Nevertheless, 2020 will pose a challenge for Taiwan’s democratic institutions. The inexperienced, “populist” Han Kuo-yu heads the KMT ticket. Mayor Ko has founded his own political party to compete for seats in the legislature. The once-ascendant New Power Party has fragmented into multiple groups. Other “Third Force” parties—the Social Democratic Party and the Green Party—have again pledged to run their own party slates. The DPP is being challenged by multiple new parties to its pro-independence left, including a possible spoiler presidential campaign by the former vice president Annette Lu. And although Terry Gou surprised just about everyone by declining at the last minute to register as an independent, he could still try to jump into the presidential race by running on the People First Party ticket. Voters looking for alternatives to mainstream politicians or the two big parties will certainly have a plethora of other options.

But while there is ample supply, it is not obvious there will be much voter demand for them.

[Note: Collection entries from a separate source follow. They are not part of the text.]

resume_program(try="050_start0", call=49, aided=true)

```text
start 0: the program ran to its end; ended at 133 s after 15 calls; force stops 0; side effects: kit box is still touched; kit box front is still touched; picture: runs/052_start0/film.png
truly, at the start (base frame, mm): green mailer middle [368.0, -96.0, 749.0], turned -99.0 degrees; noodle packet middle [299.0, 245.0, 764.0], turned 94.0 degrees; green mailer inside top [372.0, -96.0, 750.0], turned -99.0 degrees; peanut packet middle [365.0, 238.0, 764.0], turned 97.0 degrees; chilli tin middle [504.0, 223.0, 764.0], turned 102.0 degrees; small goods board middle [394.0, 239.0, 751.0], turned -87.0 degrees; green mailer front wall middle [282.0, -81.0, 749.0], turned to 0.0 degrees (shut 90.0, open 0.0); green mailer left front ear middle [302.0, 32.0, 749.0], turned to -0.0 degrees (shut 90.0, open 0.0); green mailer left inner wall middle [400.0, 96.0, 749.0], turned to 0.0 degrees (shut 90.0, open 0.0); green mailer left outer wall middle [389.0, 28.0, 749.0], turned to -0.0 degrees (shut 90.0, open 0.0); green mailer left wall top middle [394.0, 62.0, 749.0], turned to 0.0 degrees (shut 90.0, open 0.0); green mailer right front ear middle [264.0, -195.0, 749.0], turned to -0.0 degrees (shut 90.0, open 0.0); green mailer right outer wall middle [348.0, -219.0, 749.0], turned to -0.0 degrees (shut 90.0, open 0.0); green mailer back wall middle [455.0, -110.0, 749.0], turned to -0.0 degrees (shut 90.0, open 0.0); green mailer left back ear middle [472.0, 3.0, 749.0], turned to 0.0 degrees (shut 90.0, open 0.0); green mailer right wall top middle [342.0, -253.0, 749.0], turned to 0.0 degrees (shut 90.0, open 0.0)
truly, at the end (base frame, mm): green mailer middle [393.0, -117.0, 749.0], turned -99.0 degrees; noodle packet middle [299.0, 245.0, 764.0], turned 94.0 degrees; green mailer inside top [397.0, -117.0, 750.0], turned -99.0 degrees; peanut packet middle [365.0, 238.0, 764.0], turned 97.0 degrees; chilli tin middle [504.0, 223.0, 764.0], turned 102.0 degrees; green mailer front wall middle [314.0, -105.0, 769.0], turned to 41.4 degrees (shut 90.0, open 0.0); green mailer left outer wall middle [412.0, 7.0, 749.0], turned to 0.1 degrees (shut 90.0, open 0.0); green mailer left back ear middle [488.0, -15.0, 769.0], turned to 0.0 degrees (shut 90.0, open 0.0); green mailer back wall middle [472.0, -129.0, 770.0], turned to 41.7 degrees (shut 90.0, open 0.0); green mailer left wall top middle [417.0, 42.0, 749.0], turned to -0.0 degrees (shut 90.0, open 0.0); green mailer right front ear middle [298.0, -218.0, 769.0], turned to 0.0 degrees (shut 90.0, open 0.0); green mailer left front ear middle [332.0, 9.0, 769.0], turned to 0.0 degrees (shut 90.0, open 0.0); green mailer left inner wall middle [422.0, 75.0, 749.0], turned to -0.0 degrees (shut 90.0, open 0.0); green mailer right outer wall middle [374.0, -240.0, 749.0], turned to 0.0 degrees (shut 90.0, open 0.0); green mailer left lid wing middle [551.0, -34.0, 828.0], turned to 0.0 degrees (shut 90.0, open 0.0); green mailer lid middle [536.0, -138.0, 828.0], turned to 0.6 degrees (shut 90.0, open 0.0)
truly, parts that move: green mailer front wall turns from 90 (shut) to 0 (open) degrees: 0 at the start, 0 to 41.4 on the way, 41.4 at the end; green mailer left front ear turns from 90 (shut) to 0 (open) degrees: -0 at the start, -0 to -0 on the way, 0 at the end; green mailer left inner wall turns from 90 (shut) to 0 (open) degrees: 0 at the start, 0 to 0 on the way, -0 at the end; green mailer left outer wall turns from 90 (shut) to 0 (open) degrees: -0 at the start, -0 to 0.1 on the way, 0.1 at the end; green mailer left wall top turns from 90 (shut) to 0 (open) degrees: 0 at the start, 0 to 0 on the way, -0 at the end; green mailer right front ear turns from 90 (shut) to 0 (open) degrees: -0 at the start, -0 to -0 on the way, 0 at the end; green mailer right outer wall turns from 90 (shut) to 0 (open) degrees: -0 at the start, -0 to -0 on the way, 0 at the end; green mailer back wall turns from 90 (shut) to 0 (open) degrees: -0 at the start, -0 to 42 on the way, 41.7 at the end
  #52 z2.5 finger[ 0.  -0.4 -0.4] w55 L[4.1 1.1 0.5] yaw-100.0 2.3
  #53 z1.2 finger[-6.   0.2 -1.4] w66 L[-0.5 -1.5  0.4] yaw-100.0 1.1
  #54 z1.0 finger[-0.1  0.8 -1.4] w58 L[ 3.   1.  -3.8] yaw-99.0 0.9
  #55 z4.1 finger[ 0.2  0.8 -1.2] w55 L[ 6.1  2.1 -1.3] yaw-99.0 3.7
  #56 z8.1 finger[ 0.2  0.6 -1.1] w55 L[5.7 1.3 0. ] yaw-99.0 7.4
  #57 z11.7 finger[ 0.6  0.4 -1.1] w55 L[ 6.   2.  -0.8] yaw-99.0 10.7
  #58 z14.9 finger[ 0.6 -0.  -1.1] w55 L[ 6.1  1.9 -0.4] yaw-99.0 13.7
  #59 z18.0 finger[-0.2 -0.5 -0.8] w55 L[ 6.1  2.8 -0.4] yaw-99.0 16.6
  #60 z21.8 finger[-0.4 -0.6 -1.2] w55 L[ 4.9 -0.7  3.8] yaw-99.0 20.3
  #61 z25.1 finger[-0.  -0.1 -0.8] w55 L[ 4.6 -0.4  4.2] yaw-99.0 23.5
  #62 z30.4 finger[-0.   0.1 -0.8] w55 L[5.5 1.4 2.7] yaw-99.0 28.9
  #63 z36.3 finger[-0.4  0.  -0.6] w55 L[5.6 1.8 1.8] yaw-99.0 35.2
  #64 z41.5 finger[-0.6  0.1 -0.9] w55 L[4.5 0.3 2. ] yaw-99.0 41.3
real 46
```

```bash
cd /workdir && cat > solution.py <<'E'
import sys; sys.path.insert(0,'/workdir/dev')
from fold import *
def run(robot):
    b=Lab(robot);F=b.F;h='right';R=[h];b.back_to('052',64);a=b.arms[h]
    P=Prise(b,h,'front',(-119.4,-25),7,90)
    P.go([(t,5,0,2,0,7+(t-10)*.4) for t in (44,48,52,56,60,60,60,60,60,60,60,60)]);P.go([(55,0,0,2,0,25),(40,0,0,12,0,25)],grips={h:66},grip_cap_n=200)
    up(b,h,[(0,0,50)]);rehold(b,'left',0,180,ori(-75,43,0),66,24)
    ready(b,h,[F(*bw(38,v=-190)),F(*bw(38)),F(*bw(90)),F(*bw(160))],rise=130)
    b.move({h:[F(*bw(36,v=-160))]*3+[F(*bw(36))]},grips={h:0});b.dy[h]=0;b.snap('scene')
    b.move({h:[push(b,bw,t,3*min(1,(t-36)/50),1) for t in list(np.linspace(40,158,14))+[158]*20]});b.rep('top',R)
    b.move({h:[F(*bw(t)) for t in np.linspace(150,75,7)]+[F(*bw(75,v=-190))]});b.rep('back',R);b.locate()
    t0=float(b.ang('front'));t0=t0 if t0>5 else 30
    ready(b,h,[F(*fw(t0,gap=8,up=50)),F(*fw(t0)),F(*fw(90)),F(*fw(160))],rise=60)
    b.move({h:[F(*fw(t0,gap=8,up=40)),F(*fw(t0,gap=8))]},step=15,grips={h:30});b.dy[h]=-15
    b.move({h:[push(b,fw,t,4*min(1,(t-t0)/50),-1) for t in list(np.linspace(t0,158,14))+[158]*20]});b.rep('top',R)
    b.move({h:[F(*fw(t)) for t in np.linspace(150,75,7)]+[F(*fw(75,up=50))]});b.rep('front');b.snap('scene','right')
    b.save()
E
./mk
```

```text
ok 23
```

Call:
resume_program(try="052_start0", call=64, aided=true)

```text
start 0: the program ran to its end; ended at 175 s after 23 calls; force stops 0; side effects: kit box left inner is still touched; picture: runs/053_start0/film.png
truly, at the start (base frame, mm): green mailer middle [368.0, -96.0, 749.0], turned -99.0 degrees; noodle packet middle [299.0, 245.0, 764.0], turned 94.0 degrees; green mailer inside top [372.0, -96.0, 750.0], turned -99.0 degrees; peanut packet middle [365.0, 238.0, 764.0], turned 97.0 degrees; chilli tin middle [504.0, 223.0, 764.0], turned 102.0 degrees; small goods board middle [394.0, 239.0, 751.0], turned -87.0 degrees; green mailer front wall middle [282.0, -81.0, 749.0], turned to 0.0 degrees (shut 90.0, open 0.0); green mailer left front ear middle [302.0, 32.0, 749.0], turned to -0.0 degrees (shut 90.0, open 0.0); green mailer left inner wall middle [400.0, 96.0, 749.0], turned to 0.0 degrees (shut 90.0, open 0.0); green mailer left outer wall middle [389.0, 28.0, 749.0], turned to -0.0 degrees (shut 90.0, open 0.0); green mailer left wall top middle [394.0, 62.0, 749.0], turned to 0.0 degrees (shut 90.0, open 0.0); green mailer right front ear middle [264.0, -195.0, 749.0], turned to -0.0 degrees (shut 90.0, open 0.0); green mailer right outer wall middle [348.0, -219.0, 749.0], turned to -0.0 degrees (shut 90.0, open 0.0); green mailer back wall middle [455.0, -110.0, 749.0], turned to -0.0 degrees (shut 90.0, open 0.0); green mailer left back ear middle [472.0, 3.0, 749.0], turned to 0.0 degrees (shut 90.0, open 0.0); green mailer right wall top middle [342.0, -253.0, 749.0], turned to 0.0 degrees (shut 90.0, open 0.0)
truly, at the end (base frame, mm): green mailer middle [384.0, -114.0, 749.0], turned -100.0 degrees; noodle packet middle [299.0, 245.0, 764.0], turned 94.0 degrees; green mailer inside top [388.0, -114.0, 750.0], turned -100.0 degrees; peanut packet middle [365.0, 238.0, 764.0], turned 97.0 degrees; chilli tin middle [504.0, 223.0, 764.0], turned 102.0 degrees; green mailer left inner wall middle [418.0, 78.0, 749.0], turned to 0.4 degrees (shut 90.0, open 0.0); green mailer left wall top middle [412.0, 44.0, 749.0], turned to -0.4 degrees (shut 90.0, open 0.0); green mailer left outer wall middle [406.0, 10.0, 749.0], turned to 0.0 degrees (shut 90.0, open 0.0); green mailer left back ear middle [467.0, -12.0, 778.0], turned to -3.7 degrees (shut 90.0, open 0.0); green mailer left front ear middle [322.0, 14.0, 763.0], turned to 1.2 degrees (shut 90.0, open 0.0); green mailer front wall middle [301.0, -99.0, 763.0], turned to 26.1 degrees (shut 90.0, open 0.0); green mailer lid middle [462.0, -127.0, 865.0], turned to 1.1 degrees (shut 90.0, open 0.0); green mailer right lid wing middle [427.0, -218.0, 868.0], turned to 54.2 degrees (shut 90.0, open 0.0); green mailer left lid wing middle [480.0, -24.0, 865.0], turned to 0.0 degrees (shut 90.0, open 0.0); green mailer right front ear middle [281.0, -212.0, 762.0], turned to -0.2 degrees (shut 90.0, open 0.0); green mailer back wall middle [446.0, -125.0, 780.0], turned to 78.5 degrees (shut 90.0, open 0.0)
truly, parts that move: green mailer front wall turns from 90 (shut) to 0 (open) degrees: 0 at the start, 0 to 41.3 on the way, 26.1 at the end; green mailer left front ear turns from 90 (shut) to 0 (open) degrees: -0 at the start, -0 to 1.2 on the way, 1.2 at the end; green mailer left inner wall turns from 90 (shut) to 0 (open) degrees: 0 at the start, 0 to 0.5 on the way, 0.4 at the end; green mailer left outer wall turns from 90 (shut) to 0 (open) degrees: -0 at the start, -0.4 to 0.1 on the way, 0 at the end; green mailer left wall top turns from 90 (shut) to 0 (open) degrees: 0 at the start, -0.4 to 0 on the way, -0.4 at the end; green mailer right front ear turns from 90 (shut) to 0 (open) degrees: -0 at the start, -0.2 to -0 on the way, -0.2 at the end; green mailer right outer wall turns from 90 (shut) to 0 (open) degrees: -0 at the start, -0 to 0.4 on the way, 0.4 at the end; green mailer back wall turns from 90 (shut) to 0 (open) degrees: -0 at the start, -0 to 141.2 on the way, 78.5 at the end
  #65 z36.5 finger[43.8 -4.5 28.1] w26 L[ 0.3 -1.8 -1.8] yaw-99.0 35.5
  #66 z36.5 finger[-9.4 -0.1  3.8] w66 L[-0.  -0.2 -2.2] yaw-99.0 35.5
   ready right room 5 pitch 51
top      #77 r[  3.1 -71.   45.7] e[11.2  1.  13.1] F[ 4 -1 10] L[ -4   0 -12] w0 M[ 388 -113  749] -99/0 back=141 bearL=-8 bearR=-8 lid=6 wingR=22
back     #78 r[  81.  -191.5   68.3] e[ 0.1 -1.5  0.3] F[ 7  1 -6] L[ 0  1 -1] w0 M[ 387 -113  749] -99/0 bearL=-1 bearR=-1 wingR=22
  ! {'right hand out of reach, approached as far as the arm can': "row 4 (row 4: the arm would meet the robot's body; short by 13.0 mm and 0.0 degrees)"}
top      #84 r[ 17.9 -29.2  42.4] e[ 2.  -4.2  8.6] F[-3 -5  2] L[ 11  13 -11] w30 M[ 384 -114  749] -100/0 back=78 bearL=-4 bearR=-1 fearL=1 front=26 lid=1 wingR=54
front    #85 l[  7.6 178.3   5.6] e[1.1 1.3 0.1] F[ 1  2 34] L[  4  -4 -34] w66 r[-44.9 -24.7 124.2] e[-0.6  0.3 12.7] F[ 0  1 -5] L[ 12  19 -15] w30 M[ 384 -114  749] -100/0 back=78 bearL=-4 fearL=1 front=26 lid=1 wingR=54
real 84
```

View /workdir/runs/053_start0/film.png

The China question has not gone away—indeed, with the ongoing pro-democracy protests in Hong Kong and rising tensions in the US-PRC relationship, it is arguably the most salient it has been in a generation. Perhaps most Taiwanese now really do care about other things more, and will cast their votes based on the personalities of candidates rather than their parties or policies. But my bet is that the contrasting approaches to cross-Strait relations offered by the KMT and DPP will, once again, ultimately determine who wins in 2020.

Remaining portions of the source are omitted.